A modified form of the axial strain absorbing mechanism 30 in FIG. 2 is shown in FIG. 14, in which a plurality of ring-shaped grooves 86 are circumferentially formed in the outer face 22c of the steel tube 22 with equal axial spacings. Each groove 86 extends full circumference of steel tube 22. The number and the width C of the grooves 86 may be determined, as in the slots 32 in FIG. 2, according to design conditions of each column 20. The thickness D of the bottom wall of each groove 86 is such that the bottom wall has enough strength against the axial compression during the framework construction and against stationary load. Every groove 86 reduces its width C when the axial compression is given to the steel tube 22. Thus, the grooves 86 absorb the axial strain in the steel tube 22 and dissipate the stress. In place of the grooves 86, grooves 88 may be formed in the inner face 22a of the steel tube 22 as shown in FIG. 15.
Another modified form of the axial strain absorbing mechanism 30 is illustrated in FIG. 16, in which the inner face 22a of a portion of the steel tube 22 is radially outwardly projected so that a bead portion 90 is formed to protrude from the steel tube 22. A ring-shaped partition member 94 fits into the bead portion 90 for sealing the inside of the bead portion 90 from the interior of the steel tube 22 so as to define a ring-shaped air space 92 between it and the inner face of the bead portion 90, thus preventing the concrete 26 to enter the air space 92. The partition member 94 may be made of a flexible material such as asphalt, rubber, lead and aluminum.

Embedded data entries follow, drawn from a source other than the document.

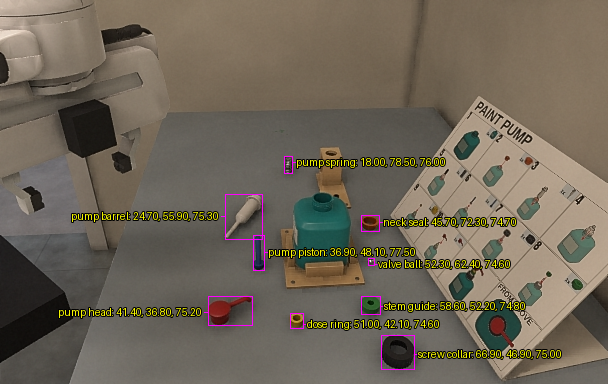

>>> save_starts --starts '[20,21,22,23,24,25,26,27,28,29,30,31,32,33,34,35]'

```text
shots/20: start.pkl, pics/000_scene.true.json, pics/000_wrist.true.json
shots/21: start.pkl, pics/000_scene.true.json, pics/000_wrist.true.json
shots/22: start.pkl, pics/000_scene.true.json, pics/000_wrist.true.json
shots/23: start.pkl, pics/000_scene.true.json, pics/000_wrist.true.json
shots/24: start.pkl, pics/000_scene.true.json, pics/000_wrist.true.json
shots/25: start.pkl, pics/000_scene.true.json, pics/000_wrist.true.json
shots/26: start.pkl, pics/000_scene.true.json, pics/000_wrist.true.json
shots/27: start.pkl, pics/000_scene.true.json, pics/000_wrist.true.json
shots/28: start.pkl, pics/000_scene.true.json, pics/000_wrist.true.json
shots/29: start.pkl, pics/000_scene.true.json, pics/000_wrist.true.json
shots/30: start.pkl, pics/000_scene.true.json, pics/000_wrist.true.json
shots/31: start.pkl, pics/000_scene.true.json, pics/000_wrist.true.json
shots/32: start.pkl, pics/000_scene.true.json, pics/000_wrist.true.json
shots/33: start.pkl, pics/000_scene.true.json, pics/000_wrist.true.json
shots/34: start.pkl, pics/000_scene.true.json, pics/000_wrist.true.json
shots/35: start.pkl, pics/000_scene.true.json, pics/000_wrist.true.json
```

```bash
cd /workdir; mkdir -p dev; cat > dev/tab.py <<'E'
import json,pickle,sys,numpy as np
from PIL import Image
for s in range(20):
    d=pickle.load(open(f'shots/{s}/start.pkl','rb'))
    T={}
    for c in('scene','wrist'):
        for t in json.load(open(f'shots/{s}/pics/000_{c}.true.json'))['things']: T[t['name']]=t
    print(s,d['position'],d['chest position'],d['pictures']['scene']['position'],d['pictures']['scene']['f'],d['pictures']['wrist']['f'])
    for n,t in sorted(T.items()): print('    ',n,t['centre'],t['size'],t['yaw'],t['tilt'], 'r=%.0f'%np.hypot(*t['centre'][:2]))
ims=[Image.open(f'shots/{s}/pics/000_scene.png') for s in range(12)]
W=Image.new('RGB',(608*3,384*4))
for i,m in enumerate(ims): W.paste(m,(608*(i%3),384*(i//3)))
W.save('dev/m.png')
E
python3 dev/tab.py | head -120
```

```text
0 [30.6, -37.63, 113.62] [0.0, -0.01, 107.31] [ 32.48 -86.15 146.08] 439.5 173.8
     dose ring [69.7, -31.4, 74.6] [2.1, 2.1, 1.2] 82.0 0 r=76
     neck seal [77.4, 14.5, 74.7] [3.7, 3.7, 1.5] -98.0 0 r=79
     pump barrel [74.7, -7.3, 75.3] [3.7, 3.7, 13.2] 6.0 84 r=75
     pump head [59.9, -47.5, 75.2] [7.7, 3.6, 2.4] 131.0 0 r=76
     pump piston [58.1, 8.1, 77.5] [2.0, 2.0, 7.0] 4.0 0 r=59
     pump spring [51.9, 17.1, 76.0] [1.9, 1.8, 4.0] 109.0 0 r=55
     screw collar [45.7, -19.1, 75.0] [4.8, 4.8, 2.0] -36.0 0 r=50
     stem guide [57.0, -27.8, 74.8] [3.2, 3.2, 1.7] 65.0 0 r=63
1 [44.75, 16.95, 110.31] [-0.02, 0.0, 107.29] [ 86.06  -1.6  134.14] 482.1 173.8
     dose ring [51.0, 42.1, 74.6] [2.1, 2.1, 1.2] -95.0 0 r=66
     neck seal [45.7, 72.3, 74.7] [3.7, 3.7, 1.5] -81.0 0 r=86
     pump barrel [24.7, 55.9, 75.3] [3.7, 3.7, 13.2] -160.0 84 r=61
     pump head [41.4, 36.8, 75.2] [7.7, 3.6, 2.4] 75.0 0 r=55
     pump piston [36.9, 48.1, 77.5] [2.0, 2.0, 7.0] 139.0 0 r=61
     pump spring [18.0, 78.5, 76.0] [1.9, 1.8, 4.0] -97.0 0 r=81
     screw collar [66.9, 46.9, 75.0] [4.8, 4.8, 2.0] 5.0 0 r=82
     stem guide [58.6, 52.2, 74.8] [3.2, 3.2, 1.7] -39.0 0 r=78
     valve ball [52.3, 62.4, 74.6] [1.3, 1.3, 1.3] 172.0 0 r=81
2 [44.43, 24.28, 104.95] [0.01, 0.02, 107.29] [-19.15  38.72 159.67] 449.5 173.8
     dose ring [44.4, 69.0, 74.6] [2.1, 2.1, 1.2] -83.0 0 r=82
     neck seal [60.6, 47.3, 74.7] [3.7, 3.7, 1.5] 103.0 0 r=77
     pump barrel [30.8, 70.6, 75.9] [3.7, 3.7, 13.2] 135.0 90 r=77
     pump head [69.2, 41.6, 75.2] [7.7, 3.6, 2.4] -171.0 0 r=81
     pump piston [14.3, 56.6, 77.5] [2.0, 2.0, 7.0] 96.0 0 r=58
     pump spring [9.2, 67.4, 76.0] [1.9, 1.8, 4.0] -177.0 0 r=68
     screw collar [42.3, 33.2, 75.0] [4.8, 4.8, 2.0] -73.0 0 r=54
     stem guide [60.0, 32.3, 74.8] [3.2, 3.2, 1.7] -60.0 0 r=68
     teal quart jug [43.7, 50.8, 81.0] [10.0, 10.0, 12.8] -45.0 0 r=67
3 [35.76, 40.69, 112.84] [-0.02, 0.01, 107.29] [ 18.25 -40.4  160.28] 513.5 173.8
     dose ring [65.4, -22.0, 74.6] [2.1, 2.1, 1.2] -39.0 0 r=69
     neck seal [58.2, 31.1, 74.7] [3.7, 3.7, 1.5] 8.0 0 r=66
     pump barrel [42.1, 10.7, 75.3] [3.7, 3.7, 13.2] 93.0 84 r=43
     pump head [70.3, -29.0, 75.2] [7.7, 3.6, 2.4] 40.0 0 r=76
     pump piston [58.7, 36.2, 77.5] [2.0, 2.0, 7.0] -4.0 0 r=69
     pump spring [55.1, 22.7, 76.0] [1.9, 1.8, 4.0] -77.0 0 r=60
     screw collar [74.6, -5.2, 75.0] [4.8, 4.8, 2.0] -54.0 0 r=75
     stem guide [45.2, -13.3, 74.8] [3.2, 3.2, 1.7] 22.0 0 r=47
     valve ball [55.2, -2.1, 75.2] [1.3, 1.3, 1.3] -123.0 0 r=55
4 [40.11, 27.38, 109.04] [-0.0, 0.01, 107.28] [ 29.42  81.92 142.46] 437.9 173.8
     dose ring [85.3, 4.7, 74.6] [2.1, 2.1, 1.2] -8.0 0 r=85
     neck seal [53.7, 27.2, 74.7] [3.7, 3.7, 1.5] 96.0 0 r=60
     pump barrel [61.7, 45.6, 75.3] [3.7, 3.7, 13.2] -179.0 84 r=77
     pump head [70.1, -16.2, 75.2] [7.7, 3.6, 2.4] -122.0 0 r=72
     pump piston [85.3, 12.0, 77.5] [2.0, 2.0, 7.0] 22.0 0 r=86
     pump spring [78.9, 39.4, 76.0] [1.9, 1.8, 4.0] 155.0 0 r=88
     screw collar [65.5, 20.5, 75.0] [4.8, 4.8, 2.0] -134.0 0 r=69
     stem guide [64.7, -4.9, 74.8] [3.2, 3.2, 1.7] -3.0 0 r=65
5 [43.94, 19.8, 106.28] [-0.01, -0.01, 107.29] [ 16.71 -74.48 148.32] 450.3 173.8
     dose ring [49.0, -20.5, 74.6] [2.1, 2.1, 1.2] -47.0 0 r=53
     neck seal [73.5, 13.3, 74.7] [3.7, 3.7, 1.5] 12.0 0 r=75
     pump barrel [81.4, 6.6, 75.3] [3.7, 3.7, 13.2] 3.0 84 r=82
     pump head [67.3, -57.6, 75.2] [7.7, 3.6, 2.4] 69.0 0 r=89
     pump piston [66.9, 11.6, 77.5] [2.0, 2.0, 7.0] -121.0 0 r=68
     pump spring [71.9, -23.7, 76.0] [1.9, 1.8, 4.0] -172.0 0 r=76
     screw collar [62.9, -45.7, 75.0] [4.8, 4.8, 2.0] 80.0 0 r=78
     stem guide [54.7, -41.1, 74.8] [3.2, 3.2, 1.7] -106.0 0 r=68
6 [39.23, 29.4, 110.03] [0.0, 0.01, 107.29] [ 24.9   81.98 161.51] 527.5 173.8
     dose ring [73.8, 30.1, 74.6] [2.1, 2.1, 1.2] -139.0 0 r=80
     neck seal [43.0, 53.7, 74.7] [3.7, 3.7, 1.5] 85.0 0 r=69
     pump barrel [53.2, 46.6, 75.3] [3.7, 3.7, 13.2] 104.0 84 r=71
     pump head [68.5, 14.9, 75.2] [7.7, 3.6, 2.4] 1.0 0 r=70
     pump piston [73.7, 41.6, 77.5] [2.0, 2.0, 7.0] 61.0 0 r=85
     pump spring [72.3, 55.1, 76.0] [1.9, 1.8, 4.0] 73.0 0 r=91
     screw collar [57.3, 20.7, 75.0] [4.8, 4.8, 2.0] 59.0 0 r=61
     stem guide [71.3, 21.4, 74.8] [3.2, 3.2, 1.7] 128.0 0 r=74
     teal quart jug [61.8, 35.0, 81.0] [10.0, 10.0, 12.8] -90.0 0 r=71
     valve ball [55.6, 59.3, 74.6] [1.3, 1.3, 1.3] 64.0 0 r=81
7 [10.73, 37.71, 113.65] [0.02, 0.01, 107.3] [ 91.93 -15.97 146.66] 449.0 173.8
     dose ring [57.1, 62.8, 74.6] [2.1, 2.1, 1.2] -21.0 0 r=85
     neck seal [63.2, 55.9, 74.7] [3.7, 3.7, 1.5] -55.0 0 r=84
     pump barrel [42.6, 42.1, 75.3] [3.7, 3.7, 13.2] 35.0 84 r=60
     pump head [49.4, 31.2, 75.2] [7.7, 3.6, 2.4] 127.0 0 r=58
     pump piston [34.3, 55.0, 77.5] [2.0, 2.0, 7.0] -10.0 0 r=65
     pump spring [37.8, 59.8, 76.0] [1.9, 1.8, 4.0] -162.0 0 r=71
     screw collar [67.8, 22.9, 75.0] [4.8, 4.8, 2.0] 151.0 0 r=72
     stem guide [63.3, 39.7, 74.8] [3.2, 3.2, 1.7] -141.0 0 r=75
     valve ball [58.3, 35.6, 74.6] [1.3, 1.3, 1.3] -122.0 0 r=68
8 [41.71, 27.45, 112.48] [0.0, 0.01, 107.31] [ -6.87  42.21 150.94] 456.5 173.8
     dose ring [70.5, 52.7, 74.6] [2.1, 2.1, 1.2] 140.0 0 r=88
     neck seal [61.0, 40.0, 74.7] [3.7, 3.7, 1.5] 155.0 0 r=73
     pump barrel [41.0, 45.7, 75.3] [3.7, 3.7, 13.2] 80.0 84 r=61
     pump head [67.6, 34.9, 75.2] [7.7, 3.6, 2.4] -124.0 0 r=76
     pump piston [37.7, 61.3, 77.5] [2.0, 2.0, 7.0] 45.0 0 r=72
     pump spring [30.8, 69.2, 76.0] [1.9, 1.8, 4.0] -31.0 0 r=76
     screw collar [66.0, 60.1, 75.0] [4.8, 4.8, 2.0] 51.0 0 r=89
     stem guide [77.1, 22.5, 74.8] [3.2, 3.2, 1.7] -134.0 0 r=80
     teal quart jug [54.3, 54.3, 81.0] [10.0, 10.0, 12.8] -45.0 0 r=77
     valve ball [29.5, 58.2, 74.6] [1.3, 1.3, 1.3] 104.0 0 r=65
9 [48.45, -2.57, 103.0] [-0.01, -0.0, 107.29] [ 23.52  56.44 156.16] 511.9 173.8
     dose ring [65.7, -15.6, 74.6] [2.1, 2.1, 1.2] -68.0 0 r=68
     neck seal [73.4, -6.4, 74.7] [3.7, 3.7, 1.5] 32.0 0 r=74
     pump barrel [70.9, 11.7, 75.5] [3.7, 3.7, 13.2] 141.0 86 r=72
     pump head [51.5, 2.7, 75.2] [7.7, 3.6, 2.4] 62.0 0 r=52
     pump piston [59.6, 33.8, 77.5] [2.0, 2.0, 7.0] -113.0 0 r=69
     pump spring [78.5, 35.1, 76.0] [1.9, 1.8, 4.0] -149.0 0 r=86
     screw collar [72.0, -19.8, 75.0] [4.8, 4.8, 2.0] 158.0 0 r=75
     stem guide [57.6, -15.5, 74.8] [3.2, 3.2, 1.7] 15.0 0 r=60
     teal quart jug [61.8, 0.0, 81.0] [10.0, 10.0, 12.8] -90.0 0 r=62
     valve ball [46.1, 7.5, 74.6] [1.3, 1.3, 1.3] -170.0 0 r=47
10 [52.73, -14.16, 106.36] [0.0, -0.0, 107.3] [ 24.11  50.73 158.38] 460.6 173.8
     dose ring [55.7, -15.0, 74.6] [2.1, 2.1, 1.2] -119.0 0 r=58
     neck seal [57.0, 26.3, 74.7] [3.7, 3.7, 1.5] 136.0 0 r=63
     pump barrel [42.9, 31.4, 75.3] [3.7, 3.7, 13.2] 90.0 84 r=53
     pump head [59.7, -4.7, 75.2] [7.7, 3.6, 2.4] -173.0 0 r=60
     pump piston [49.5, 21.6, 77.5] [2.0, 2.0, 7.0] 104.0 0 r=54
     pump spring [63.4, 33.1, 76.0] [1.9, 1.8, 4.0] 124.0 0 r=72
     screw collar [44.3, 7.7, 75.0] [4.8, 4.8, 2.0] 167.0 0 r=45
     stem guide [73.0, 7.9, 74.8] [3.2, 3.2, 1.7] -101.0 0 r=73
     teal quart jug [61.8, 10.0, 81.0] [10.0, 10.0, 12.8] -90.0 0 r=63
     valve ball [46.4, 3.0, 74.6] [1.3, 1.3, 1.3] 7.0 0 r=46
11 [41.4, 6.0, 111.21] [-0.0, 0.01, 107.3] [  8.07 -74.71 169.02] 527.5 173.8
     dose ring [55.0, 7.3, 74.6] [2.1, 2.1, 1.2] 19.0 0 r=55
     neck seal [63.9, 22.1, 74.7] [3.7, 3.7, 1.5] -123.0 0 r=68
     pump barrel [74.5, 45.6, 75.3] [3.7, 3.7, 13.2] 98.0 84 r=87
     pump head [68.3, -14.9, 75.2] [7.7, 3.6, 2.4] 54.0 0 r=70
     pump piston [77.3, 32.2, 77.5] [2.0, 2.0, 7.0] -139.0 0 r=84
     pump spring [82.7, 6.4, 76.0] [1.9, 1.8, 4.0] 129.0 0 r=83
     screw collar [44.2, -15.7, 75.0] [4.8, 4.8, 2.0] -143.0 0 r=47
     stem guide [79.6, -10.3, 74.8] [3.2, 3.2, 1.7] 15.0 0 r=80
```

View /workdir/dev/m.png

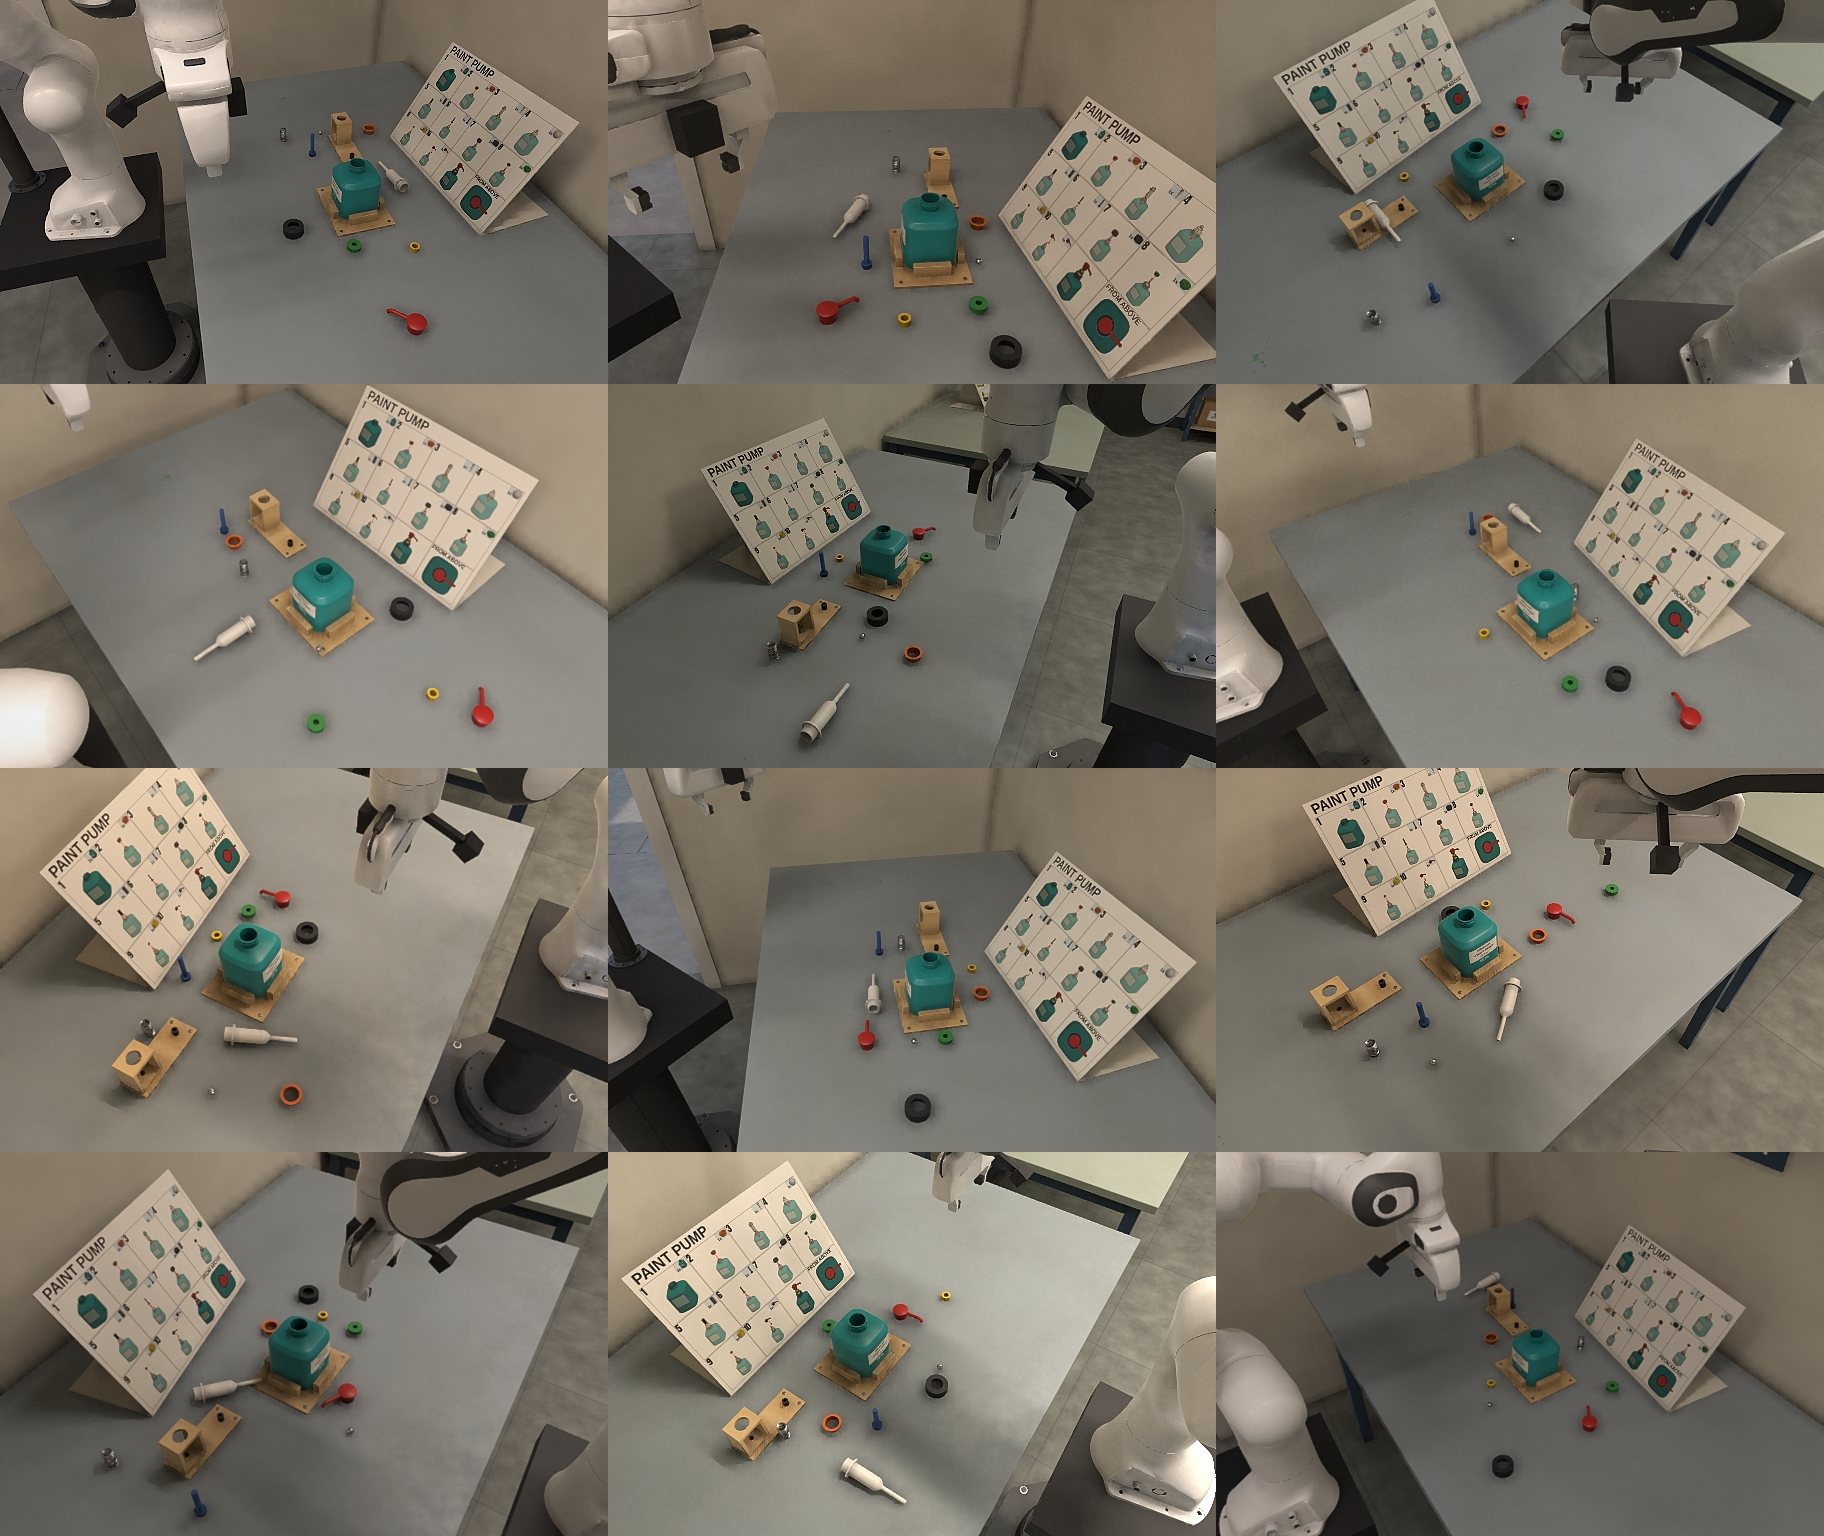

The bead portion 90 is axially deformed when the axial compression is exerted to the steel tube 22, this dissipating the axial stress in the steel tube 22.
It will be understood that although preferred embodiments of the present invention have been shown and described, various modifications thereof will be apparent to those skilled in the art, and, accordingly, the scope of the present invention should be defined only by the appended claims and equivalents thereof.

Claims

A structural filler filled steel tube column comprising: a steel tube (22) having an inner face and an outer face;
a core (26) made from the structural filler disposed within the steel tube;
a separating layer (24), interposed between the inner face of the steel tube and the core, for separating the core from the inner face of the steel tube so that the steel tube is not bonded to the core; and
an inner flange (50, 51) circumferentially mounted on the inner face of the steel tube to radially inwardly project for transmitting an axial load, applied on the steel tube, to the core.
A structural filler filled steel tube column as recited in Claim 1, wherein the steel tube comprises joint means for jointing beams to the steel tube, and wherein said inner flange is mounted on the joint means.
A structural filler filled steel tube column as recited in Claim 2, wherein the steel tube comprises a tube body, wherein said joint means comprises a joint tube concentrically jointed to said tube body, and wherein said inner flange is mounted on an inner face of the joint tube.
A structural filler filled steel tube column as recited in Claim 1, wherein the steel tube comprises an upper end portion, and wherein the inner flange is mounted on the inner face of said upper end portion of the steel tube.
A structural filler filled steel tube column as recited in Claim 3, wherein said joint tube has H steel beams jointed to the outer face thereof, each beam having a pair of flange portions and a web portion jointing the flange portions, wherein the joint tube has a pair of said flanges mounted on the inner face thereof at the same level as corresponding flange portions of the beams, and wherein the joint tube has a plurality of first ribs mounted on the inner face thereof so that the first ribs are jointed to corresponding web portions of the beams through a wall of the steel tube.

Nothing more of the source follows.